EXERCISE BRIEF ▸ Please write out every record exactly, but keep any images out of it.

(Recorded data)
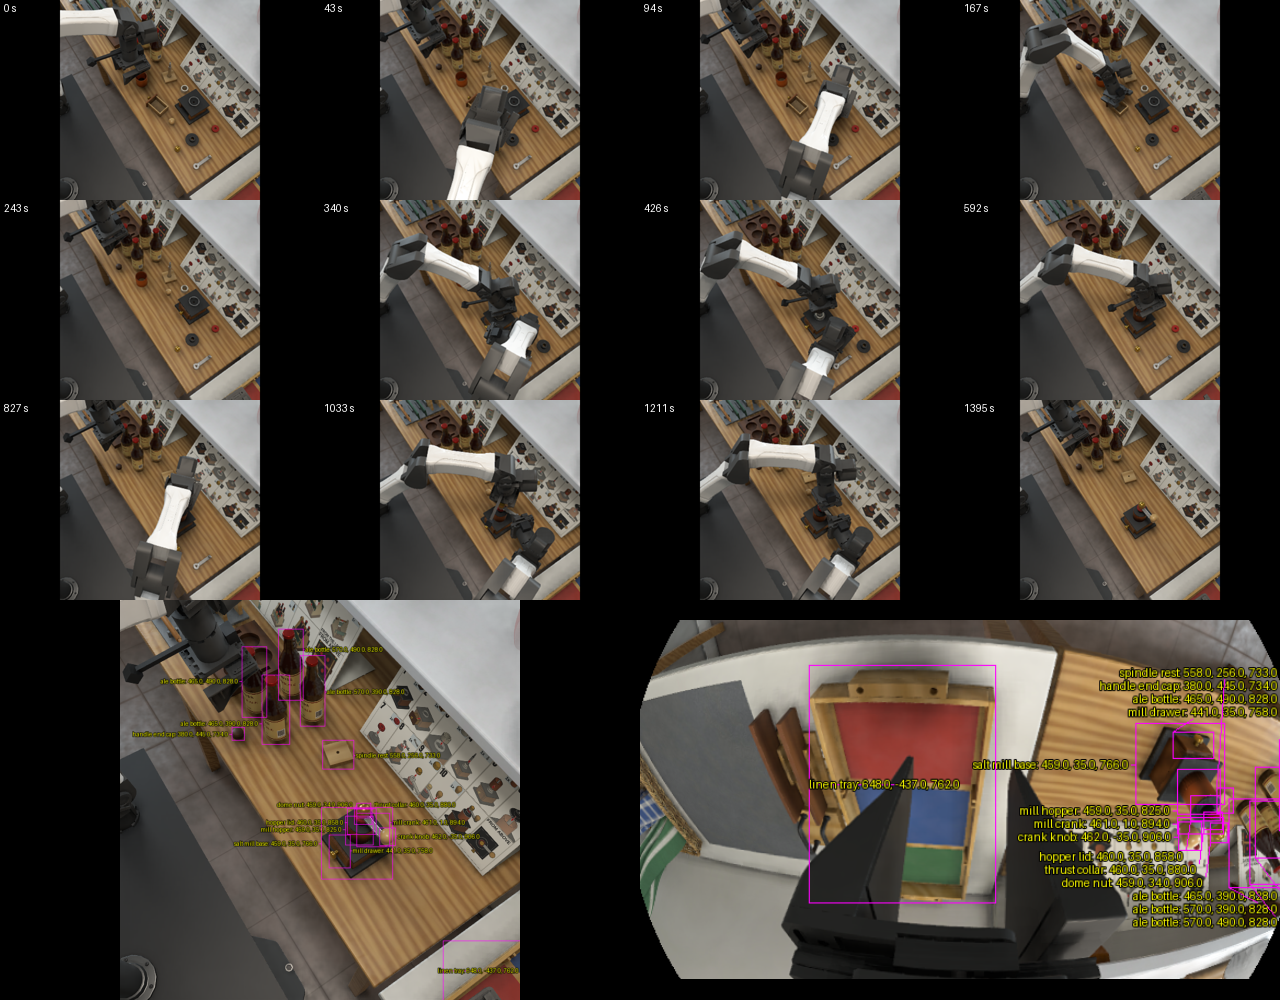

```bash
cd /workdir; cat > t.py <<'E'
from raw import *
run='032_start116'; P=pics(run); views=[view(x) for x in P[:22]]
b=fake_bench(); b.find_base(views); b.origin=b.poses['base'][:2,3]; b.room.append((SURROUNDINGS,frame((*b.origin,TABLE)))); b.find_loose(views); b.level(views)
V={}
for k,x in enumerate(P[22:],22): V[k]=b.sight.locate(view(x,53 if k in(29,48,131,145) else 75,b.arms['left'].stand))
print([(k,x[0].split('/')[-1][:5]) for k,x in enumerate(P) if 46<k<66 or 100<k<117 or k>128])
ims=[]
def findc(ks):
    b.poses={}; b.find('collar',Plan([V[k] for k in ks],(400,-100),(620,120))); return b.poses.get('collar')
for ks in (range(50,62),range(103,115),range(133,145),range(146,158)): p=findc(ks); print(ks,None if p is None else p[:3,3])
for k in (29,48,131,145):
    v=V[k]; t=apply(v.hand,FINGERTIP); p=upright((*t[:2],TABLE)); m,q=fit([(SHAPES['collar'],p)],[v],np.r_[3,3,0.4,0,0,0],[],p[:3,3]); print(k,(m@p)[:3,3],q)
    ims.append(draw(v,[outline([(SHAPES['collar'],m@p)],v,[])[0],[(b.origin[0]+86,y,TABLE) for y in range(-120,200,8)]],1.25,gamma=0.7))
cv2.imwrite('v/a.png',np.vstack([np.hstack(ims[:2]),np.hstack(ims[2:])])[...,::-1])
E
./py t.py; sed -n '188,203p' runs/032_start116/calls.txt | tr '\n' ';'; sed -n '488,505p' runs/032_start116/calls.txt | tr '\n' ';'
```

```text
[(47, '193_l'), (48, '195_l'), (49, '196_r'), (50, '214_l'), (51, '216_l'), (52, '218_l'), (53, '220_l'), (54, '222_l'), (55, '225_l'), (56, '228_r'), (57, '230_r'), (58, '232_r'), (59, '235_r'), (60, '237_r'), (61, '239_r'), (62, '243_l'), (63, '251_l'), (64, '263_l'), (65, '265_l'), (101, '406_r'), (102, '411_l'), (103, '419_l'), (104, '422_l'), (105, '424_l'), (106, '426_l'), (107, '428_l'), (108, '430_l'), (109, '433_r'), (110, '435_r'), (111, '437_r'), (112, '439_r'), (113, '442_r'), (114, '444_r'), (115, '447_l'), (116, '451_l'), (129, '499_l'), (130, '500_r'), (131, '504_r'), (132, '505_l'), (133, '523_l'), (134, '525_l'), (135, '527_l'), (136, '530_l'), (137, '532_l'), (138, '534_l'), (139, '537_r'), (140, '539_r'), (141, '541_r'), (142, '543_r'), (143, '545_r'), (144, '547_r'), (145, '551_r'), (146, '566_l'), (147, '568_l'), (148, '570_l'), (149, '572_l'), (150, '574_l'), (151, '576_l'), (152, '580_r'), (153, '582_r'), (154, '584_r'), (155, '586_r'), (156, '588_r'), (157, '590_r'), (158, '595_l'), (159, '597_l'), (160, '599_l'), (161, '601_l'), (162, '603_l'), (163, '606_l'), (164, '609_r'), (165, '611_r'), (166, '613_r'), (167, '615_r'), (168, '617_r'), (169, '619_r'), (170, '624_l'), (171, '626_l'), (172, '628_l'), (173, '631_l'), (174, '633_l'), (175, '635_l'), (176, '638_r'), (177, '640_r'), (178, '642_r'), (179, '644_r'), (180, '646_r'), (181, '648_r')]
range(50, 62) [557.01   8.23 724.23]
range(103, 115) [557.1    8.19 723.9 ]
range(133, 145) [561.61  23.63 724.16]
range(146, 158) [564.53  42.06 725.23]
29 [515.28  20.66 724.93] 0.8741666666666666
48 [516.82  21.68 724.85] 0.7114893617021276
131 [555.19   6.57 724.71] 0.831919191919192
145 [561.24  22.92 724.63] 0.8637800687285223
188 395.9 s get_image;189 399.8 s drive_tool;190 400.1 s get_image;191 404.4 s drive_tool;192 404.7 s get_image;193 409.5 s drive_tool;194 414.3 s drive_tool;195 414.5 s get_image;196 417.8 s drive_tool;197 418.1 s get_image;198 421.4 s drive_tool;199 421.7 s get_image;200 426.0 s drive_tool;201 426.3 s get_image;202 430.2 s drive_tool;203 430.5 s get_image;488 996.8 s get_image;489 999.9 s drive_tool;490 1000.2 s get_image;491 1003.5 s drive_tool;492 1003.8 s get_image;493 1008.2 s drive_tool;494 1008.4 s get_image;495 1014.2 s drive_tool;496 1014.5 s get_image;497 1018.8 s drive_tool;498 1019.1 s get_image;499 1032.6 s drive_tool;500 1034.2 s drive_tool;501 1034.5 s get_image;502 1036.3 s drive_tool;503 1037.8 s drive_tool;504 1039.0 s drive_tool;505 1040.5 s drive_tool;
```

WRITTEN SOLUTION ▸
```bash
cd /workdir; cat > t.py <<'E'
from raw import *
run='032_start116'; P=pics(run); views=[view(x) for x in P[:22]]
b=fake_bench(); b.find_base(views); b.origin=b.poses['base'][:2,3]; b.room.append((SURROUNDINGS,frame((*b.origin,TABLE)))); b.find_loose(views); b.level(views)
V={}
for k,x in enumerate(P[22:],22): V[k]=b.sight.locate(view(x,53 if k in(29,48,131,145) else 75,b.arms['left'].stand))
print([(k,x[0].split('/')[-1][:5]) for k,x in enumerate(P) if 46<k<66 or 100<k<117 or k>128])
ims=[]
def findc(ks):
    b.poses={}; b.find('collar',Plan([V[k] for k in ks],(400,-100),(620,120))); return b.poses.get('collar')
for ks in (range(50,62),range(103,115),range(133,145),range(146,158)): p=findc(ks); print(ks,None if p is None else p[:3,3])
for k in (29,48,131,145):
    v=V[k]; t=apply(v.hand,FINGERTIP); p=upright((*t[:2],TABLE)); m,q=fit([(SHAPES['collar'],p)],[v],np.r_[3,3,0.4,0,0,0],[],p[:3,3]); print(k,(m@p)[:3,3],q)
    ims.append(draw(v,[outline([(SHAPES['collar'],m@p)],v,[])[0],[(b.origin[0]+86,y,TABLE) for y in range(-120,200,8)]],1.25,gamma=0.7))
cv2.imwrite('v/a.png',np.vstack([np.hstack(ims[:2]),np.hstack(ims[2:])])[...,::-1])
E
./py t.py; sed -n '188,203p' runs/032_start116/calls.txt | tr '\n' ';'; sed -n '488,505p' runs/032_start116/calls.txt | tr '\n' ';'
```

```text
[(47, '193_l'), (48, '195_l'), (49, '196_r'), (50, '214_l'), (51, '216_l'), (52, '218_l'), (53, '220_l'), (54, '222_l'), (55, '225_l'), (56, '228_r'), (57, '230_r'), (58, '232_r'), (59, '235_r'), (60, '237_r'), (61, '239_r'), (62, '243_l'), (63, '251_l'), (64, '263_l'), (65, '265_l'), (101, '406_r'), (102, '411_l'), (103, '419_l'), (104, '422_l'), (105, '424_l'), (106, '426_l'), (107, '428_l'), (108, '430_l'), (109, '433_r'), (110, '435_r'), (111, '437_r'), (112, '439_r'), (113, '442_r'), (114, '444_r'), (115, '447_l'), (116, '451_l'), (129, '499_l'), (130, '500_r'), (131, '504_r'), (132, '505_l'), (133, '523_l'), (134, '525_l'), (135, '527_l'), (136, '530_l'), (137, '532_l'), (138, '534_l'), (139, '537_r'), (140, '539_r'), (141, '541_r'), (142, '543_r'), (143, '545_r'), (144, '547_r'), (145, '551_r'), (146, '566_l'), (147, '568_l'), (148, '570_l'), (149, '572_l'), (150, '574_l'), (151, '576_l'), (152, '580_r'), (153, '582_r'), (154, '584_r'), (155, '586_r'), (156, '588_r'), (157, '590_r'), (158, '595_l'), (159, '597_l'), (160, '599_l'), (161, '601_l'), (162, '603_l'), (163, '606_l'), (164, '609_r'), (165, '611_r'), (166, '613_r'), (167, '615_r'), (168, '617_r'), (169, '619_r'), (170, '624_l'), (171, '626_l'), (172, '628_l'), (173, '631_l'), (174, '633_l'), (175, '635_l'), (176, '638_r'), (177, '640_r'), (178, '642_r'), (179, '644_r'), (180, '646_r'), (181, '648_r')]
range(50, 62) [557.01   8.23 724.23]
range(103, 115) [557.1    8.19 723.9 ]
range(133, 145) [561.61  23.63 724.16]
range(146, 158) [564.53  42.06 725.23]
29 [515.28  20.66 724.93] 0.8741666666666666
48 [516.82  21.68 724.85] 0.7114893617021276
131 [555.19   6.57 724.71] 0.831919191919192
145 [561.24  22.92 724.63] 0.8637800687285223
188 395.9 s get_image;189 399.8 s drive_tool;190 400.1 s get_image;191 404.4 s drive_tool;192 404.7 s get_image;193 409.5 s drive_tool;194 414.3 s drive_tool;195 414.5 s get_image;196 417.8 s drive_tool;197 418.1 s get_image;198 421.4 s drive_tool;199 421.7 s get_image;200 426.0 s drive_tool;201 426.3 s get_image;202 430.2 s drive_tool;203 430.5 s get_image;488 996.8 s get_image;489 999.9 s drive_tool;490 1000.2 s get_image;491 1003.5 s drive_tool;492 1003.8 s get_image;493 1008.2 s drive_tool;494 1008.4 s get_image;495 1014.2 s drive_tool;496 1014.5 s get_image;497 1018.8 s drive_tool;498 1019.1 s get_image;499 1032.6 s drive_tool;500 1034.2 s drive_tool;501 1034.5 s get_image;502 1036.3 s drive_tool;503 1037.8 s drive_tool;504 1039.0 s drive_tool;505 1040.5 s drive_tool;
```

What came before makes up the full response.